A questa decisione la Cassazione ha aggiunto una considerazione socio-giuridica:
<< il legislatore nazionale ben potrebbe provvedere, nel concorso di particolari circostanze, ad un ampliamento dell’ambito di ammissibilità della adozione di minore da parte di una singola persona anche con gli effetti della adozione legittimante>>
In realtà la Convenzione di Strasburgo del 1967 che contiene le linee guida in materia di adozione non preclude in alcun modo ai single la possibilità di accudire un bimbo e di fare famiglia. Semplicemente l’Italia ha assunto la bigenitorialità come presupposto della adozione, anzi ha determinato che essa possa essere ammessa solo a fronte di una certa stabilità familiare. Nel nostro paese non solo non possono adottare i single ma non possono accedere alla adozione le coppie di fatto, infatti in Italia per proporre richiesta di adozione occorre essere sposati da 3 anni o da meno di tre anni purchè si dimostri di avere convissuto in modo stabile e continuato per almeno 3 anni prima del matrimonio.
Questa fu una scelta socio culturale, il nostro è stato innegabilmente un paese tradizionalista ove il matrimonio era riconosciuto come il solo canale di costruzione d’una realtà familiare.
Oggi è cambiato il volto e l’assetto della famiglia, è cambiata la struttura sociale ed il riconoscimento dei nuclei familiari si è esteso a realtà trascurate, negate ed offese sino a pochi anni fa. Oggi è legittimamente riconosciuta dalla società la famiglia di fatto, quella monogenitoriale e quella allargata, la Cassazione ha espresso il suo monito consapevole delle mutate convinzioni sociali.

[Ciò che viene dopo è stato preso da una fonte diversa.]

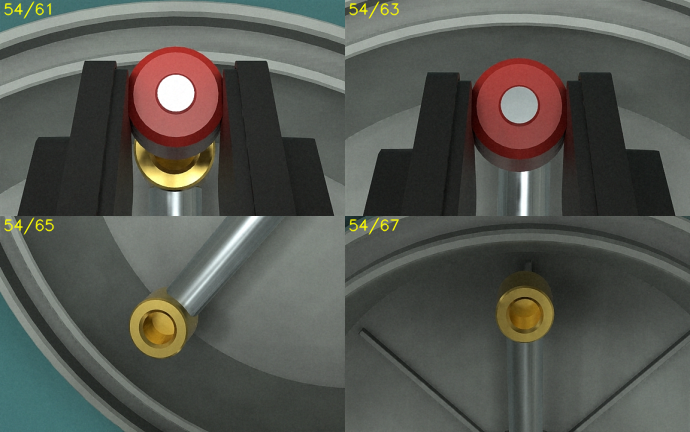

Dunque è auspicabile una revisione legislativa dei presupposti della adozioni; permettetemi di sperare in una positiva modifica anche dei modi, dei tempi e dei costi di questi processi, perchè, intanto, l’adozione dovrebbe essere un diritto riconosciuto a tutti, bambini e genitori, scevro da gravi carichi economici.
Inoltre andrebbe legittimato e curato con legge anche il fenomeno delle adozioni miti, che come abbiamo chiarito è una “empirica invenzione giudiziale” volta a “salvare” il minore da ulteriori traumi e preservare una famiglia di fatto creatasi.
Insomma nei luoghi della politica dovrebbero accendersi gli interessi sul bene dei bambini e delle famiglie che desiderano amarli.